4/ Sur les mesures accessoires :

La demande du FIVA tendant à voir dire qu’en cas de décès de M. [E] résultant des conséquences de sa maladie professionnelle due à l’amiante, le principe de la majoration de rente restera acquis pour le calcul de la rente de conjoint survivant, ne fait l’objet d’aucune contestation, en sorte qu’il convient d’y faire droit.
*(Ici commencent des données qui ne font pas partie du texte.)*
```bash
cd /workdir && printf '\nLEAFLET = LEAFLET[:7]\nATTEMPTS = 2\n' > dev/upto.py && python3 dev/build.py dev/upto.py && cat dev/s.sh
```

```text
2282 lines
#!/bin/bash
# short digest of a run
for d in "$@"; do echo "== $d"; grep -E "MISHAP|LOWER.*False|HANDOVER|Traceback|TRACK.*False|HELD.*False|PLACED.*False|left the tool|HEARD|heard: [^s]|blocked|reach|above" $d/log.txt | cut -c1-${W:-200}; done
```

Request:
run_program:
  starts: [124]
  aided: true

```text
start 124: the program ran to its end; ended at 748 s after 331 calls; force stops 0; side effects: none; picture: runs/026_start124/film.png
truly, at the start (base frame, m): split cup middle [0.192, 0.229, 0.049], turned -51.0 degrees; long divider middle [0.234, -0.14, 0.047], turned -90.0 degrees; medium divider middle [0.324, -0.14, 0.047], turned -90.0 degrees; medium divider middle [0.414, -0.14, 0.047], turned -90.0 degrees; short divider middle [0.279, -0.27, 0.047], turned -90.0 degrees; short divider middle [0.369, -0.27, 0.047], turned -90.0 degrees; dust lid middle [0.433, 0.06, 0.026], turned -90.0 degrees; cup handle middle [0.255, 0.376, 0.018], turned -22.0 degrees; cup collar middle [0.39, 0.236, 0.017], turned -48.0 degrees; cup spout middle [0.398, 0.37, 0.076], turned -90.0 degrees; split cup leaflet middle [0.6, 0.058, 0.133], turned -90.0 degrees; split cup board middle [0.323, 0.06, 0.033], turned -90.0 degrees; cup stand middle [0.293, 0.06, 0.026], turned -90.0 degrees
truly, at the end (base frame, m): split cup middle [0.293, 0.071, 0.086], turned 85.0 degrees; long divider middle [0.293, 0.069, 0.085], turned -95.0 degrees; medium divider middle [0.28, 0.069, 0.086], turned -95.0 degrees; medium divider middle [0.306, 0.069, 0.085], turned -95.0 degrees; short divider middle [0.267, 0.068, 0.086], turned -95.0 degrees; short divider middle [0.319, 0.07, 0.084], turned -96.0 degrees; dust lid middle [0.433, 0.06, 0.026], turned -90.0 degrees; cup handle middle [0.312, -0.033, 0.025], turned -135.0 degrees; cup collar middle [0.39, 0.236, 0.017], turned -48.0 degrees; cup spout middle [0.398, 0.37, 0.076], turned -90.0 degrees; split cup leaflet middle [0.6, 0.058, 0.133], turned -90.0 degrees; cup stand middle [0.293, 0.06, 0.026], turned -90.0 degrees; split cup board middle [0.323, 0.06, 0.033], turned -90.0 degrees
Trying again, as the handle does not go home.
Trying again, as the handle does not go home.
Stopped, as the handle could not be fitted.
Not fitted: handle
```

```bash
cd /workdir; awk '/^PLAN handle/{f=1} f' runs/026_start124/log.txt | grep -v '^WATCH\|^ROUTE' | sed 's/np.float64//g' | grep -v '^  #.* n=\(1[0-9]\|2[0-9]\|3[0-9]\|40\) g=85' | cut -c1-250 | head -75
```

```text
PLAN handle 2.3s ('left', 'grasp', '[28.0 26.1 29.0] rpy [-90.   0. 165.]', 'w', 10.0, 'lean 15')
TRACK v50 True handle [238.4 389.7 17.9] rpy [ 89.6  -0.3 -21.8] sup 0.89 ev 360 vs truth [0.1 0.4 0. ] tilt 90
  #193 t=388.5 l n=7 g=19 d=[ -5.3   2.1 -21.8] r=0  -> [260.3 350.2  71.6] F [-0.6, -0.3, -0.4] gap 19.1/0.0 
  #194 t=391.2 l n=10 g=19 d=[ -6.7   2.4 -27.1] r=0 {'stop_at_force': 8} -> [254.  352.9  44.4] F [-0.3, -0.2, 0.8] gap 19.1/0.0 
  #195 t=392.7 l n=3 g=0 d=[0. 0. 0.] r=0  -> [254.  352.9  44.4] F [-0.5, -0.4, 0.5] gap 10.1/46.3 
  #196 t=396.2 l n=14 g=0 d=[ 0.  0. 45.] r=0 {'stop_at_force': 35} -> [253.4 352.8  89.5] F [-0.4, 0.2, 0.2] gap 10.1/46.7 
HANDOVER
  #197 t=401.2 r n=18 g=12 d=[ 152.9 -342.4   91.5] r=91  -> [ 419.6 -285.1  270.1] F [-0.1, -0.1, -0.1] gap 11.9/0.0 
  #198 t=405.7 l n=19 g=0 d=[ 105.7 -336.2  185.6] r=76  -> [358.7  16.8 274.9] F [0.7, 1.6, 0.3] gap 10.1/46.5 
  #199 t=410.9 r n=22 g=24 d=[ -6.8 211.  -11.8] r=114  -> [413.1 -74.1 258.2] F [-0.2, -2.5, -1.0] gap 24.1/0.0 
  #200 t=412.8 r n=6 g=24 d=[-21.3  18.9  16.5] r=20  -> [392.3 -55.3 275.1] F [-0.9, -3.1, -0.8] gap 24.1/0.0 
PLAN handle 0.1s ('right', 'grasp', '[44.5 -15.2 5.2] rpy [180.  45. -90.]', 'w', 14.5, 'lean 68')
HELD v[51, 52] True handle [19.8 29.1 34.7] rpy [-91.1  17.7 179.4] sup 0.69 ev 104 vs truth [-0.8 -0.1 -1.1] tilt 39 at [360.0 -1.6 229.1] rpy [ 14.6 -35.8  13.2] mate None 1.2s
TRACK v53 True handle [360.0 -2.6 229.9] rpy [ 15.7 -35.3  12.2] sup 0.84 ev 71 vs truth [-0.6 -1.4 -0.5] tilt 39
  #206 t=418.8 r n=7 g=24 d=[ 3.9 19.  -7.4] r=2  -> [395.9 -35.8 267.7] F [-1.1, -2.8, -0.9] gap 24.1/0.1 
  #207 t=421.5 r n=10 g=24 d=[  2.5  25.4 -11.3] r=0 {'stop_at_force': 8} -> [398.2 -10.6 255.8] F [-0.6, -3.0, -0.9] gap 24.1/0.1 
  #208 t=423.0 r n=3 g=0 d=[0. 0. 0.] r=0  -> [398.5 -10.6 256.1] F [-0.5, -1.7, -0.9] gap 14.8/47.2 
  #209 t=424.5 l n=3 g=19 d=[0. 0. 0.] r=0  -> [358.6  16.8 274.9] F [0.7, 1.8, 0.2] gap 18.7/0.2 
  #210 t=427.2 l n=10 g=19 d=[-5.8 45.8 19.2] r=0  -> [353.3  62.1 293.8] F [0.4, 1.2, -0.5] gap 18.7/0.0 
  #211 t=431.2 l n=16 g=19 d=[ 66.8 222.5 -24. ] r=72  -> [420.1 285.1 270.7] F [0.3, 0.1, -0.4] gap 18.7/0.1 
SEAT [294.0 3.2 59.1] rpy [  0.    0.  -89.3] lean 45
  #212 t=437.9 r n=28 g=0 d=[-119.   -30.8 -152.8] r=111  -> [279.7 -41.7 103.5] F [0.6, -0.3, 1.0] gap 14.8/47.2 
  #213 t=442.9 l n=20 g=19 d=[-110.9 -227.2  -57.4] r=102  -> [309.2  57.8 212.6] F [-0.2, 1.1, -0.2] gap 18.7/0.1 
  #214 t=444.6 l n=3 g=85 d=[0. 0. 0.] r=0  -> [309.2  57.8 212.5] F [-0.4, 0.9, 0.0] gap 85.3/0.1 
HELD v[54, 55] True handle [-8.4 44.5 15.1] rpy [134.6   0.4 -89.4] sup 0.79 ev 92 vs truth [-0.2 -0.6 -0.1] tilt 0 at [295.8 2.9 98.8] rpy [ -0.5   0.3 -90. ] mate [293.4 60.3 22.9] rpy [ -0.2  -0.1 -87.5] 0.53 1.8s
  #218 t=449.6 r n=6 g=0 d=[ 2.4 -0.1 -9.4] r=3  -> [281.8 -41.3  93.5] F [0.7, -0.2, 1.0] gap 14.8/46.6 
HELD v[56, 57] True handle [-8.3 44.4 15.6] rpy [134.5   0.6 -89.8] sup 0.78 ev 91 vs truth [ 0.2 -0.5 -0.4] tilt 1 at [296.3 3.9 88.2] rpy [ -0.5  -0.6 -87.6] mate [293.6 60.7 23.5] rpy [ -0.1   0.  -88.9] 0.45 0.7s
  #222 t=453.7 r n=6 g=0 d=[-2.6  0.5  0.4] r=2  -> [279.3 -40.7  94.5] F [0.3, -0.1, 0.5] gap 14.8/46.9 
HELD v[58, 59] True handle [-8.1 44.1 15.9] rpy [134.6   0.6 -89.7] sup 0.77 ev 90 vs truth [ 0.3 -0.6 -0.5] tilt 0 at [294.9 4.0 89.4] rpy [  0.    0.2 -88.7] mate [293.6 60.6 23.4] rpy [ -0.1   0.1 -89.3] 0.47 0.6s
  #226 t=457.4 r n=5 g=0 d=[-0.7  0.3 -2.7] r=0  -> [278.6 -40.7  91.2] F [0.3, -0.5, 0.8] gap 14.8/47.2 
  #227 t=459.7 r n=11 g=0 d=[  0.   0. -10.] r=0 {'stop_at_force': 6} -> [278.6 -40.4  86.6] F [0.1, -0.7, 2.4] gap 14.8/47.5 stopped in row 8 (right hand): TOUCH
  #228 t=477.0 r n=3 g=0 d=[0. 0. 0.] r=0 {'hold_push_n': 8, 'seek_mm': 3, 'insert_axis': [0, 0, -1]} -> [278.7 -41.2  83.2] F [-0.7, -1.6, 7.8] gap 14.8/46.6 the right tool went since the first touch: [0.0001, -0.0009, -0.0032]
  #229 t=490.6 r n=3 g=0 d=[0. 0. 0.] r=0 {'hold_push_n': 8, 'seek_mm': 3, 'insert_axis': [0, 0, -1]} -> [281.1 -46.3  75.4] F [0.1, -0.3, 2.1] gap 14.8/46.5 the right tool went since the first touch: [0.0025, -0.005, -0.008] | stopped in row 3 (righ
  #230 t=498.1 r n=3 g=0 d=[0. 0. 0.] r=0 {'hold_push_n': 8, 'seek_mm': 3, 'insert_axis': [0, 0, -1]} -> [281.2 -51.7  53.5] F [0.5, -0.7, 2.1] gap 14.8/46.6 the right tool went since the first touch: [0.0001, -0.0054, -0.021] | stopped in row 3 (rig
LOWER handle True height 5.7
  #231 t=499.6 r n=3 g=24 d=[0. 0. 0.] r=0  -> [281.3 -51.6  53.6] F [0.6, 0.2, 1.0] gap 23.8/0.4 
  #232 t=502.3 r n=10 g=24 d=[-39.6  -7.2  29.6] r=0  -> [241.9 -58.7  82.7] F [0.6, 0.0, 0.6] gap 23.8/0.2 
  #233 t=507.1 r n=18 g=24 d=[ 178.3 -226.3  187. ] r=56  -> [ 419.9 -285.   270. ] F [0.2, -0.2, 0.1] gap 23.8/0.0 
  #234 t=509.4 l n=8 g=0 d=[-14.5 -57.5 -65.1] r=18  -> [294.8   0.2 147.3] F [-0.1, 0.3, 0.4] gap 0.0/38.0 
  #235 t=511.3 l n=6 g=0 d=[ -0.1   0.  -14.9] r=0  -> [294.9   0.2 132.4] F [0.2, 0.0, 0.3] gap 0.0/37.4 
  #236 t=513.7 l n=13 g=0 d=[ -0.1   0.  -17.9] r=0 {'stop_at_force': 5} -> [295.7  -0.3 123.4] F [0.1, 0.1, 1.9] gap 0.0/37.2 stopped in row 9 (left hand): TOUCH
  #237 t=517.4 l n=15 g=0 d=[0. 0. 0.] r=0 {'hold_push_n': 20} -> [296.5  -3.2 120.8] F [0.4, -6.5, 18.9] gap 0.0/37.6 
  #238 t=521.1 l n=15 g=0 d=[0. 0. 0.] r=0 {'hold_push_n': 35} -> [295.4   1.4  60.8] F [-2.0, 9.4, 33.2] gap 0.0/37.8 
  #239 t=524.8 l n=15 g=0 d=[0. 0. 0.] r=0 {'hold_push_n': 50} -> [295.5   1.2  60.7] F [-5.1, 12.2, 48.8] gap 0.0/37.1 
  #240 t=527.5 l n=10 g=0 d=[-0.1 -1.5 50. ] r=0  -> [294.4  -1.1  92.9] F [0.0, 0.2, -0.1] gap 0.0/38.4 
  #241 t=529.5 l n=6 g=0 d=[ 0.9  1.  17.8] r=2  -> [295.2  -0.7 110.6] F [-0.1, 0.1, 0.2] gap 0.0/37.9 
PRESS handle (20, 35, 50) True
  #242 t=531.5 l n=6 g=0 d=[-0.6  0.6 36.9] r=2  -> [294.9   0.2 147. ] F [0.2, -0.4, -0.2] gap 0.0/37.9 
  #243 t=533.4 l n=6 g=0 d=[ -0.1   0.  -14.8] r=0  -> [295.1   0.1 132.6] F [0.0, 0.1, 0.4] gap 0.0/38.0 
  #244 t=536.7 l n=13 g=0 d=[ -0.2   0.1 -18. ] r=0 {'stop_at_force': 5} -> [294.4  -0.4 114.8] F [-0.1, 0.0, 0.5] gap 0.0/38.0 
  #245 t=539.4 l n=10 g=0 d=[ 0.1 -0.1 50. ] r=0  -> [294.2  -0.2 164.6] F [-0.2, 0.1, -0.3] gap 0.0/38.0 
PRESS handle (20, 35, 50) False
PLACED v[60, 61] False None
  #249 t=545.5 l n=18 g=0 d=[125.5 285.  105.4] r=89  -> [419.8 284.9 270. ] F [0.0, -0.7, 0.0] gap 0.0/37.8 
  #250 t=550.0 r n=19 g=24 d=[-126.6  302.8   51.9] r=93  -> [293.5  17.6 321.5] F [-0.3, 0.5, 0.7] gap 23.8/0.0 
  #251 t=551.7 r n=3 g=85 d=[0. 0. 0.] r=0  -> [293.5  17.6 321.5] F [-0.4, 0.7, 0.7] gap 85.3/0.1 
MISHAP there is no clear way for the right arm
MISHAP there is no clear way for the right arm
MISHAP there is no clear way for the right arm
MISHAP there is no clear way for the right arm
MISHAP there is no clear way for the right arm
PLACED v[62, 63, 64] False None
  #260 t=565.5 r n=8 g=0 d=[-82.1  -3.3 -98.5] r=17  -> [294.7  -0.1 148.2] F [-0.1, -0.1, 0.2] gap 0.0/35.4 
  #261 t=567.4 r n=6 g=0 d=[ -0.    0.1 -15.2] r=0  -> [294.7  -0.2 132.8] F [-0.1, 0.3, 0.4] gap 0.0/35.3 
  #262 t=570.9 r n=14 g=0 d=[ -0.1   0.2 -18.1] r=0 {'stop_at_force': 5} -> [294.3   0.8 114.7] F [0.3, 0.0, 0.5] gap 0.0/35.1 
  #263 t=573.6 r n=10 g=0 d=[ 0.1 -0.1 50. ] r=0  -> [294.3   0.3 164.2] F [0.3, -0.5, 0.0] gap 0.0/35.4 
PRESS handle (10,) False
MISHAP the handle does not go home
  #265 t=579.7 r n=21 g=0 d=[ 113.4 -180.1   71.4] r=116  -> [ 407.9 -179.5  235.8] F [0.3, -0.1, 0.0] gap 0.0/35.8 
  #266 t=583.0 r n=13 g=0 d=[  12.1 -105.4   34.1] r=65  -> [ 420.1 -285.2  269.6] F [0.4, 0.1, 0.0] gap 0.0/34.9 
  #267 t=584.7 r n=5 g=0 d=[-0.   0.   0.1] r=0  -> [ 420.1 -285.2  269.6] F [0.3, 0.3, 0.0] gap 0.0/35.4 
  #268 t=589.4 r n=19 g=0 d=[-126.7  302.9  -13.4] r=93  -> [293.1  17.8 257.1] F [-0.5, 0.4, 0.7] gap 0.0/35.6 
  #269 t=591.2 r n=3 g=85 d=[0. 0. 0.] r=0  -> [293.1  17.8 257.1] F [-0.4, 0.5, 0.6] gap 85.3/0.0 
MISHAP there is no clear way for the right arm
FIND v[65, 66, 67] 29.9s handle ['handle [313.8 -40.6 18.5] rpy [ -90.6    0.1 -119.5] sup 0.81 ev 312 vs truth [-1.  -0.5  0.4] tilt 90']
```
L’employeur qui succombe sera condamné aux dépens ainsi qu’au paiement d’une somme de 1 200 euros au titre de l’article 700 du code de procédure civile au profit du FIVA.

PAR CES MOTIFS,

La Cour, chambre sociale, statuant contradictoirement par mise à disposition de l’arrêt au greffe de la cour, après débats en audience publique et après en avoir délibéré,

Confirme le jugement du pôle social du tribunal judiciaire de Nancy du 26 juillet 2022, sauf en ce qu’il a fixé lea réparation du préjudice d’agrément à la somme de 14 100 euros;

Statuant à nouveau et dans cette limite,

Rejette la demande au titre du préjudice d’agrément,

Y ajoutant,

Dit qu’en cas de décès de M. [E] résultant des conséquences de sa maladie professionnelle due à l’amiante, le principe de la majoration de rente restera acquis pour le calcul de la rente de conjoint survivant’;

Condamne la société [7] au Fonds d’indemnisation des victimes de l’amiante la somme de 1 200 euros (mille deux cents euros) au titre de l’article 700 du code de procédure civile’;

Condamne la société [7] aux dépens.

Ainsi prononcé par mise à disposition de l’arrêt au greffe de la cour, les parties en ayant été préalablement avisées dans les conditions prévues au deuxième alinéa de l’article 450 du code de procédure civile.

Et signé par monsieur Guerric HENON, président de chambre et par madame Clara TRICHOT-BURTÉ, greffier.